Against line, the difference is compactness rather than breadth. line covers a wider line-configuration surface with more UI and more rendering variations, while this example removes that extra surface area so the built-in fields are easier to study in isolation. Against bothway-tree-faq, it is not focused on one arrow-direction question; it combines arrow direction, junction routing, and Curve5 label behavior in one prepared canvas. Against examples such as show-single-nodes and node-menu-2, its reusable value is edge presentation controlled by data fields alone, not preprocessing tricks or slot-based overlays.

The most distinctive detail is the use of paired micro-comparisons on nearly duplicated connections. Two i -> m lines contrast start-arrow and end-arrow display, and two e -> p* lines contrast ordinary labels with useTextOnPath. That makes the example especially useful as a quick reference when a team wants to confirm which built-in flags affect line presentation without first moving into custom rendering.

Where Else This Pattern Applies

This pattern transfers well to diagrams where the meaning of a connection matters as much as the meaning of a node. Examples include approval flows with different branch semantics, service dependency maps with upstream or downstream emphasis, data lineage graphs that need distinct visual treatment for transport versus derivation, and network diagrams where anchor choice helps explain route direction.
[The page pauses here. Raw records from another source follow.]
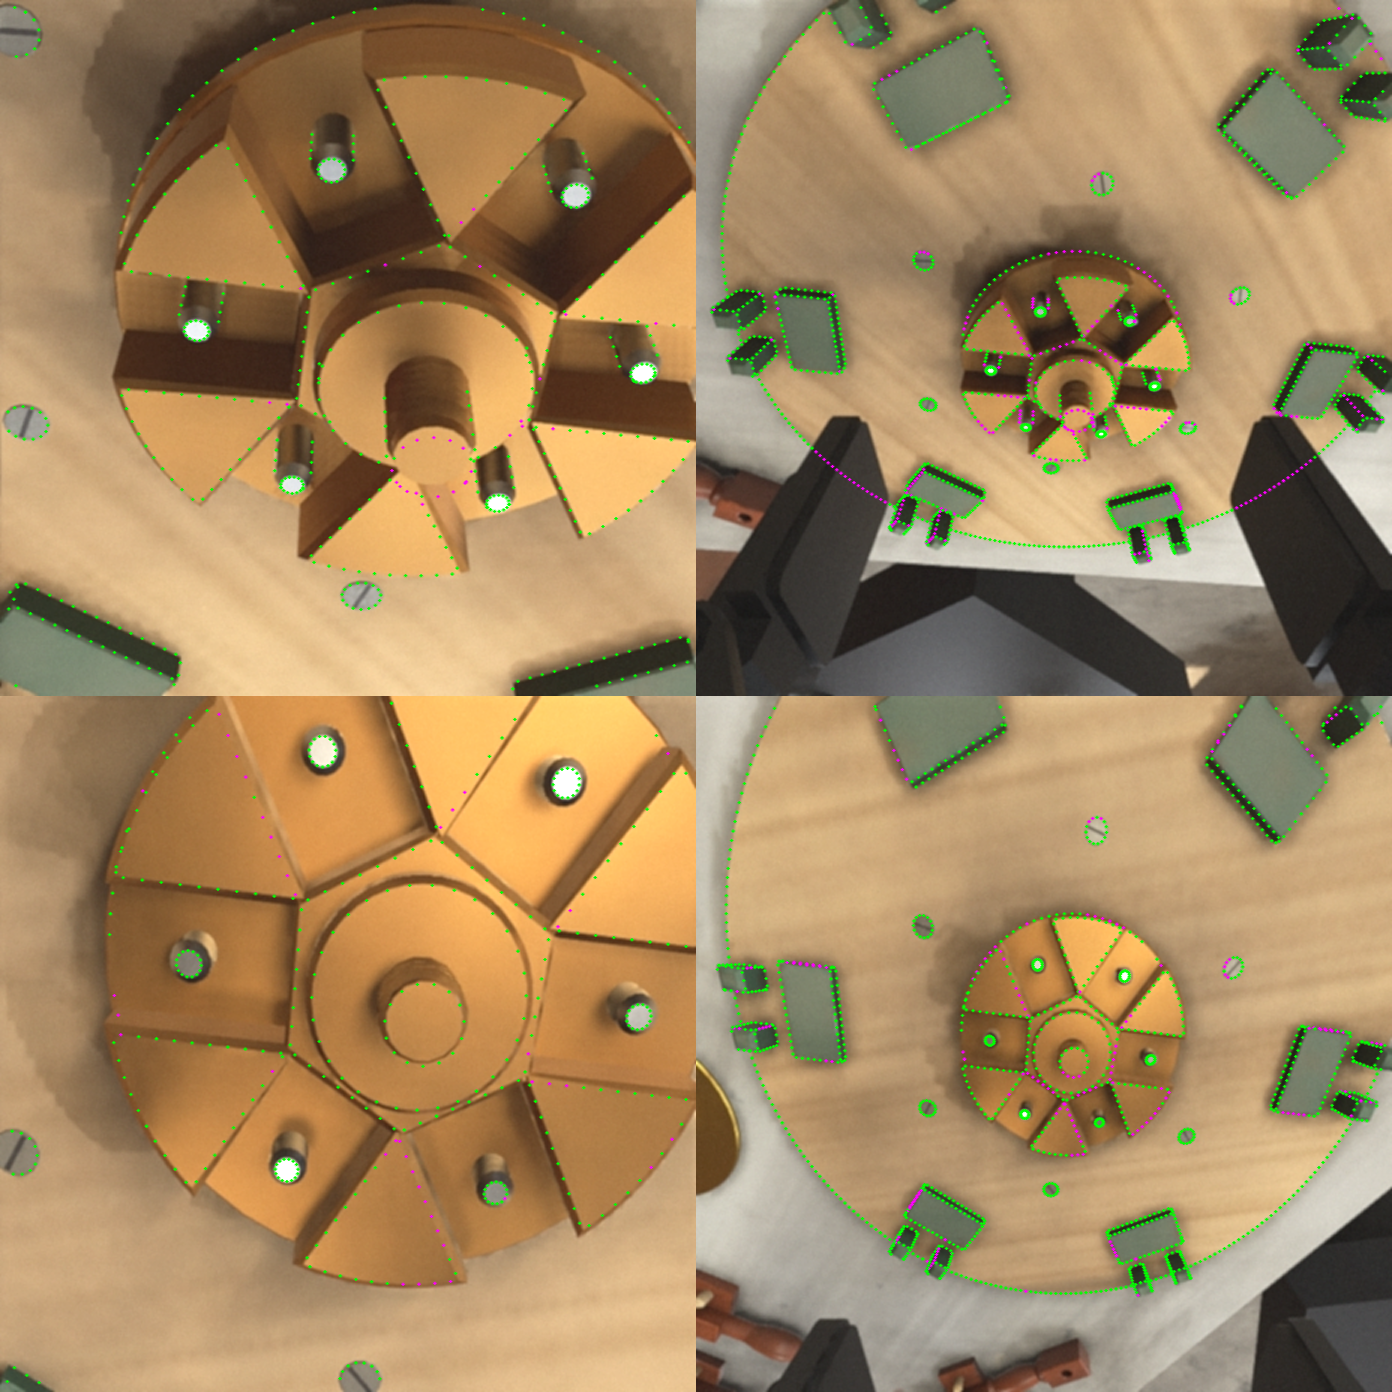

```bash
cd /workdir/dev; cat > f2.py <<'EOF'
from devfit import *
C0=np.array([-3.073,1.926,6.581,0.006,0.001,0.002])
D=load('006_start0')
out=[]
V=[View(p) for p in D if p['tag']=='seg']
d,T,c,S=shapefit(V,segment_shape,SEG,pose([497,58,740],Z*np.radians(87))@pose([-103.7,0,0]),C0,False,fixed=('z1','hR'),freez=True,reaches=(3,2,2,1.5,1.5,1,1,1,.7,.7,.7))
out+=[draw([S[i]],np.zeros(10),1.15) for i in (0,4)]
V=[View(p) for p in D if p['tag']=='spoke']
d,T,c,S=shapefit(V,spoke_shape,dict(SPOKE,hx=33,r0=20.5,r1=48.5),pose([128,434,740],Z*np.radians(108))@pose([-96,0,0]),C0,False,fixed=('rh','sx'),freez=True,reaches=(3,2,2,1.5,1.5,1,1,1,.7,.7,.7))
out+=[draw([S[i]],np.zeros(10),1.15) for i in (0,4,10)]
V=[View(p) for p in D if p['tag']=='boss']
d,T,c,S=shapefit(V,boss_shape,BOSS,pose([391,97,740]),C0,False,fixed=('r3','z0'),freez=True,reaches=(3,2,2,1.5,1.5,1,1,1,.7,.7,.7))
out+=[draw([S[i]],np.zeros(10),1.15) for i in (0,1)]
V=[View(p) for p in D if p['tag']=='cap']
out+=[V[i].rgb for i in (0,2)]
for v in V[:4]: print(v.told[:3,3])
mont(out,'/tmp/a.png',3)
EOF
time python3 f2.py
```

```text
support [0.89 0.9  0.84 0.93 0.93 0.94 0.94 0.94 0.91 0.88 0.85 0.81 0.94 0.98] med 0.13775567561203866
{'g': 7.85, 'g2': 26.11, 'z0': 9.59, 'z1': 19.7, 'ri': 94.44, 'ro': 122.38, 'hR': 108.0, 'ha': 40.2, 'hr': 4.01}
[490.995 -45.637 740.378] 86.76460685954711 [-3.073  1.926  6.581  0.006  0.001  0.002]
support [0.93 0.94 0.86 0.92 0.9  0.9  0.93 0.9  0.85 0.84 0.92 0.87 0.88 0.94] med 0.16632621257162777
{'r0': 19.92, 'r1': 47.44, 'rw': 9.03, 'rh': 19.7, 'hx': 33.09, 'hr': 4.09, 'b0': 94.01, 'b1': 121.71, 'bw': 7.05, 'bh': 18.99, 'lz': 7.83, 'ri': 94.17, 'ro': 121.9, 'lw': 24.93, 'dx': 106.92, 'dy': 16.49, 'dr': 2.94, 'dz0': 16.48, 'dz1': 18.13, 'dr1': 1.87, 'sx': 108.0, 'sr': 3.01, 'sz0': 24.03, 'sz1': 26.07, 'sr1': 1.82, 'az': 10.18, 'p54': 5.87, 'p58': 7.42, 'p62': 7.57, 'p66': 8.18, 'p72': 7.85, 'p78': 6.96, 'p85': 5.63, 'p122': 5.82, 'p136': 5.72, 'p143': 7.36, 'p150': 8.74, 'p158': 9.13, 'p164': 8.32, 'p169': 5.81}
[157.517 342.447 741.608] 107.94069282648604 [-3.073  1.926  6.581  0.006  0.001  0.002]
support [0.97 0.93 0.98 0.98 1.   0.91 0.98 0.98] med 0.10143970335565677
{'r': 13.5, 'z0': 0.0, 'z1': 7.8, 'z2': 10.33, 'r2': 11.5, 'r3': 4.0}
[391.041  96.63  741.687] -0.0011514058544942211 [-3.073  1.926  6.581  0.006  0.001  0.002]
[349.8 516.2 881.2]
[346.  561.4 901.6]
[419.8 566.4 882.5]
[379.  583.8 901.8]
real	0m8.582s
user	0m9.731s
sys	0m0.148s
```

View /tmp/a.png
It also works as a documentation and QA pattern. A team can build a small comparison graph like this to validate how built-in line options behave before committing to custom slots, custom markers, or a larger graph editor. In training material, the same structure can serve as a compact reference board for developers who need to learn which line metadata fields change routing, arrows, and text behavior.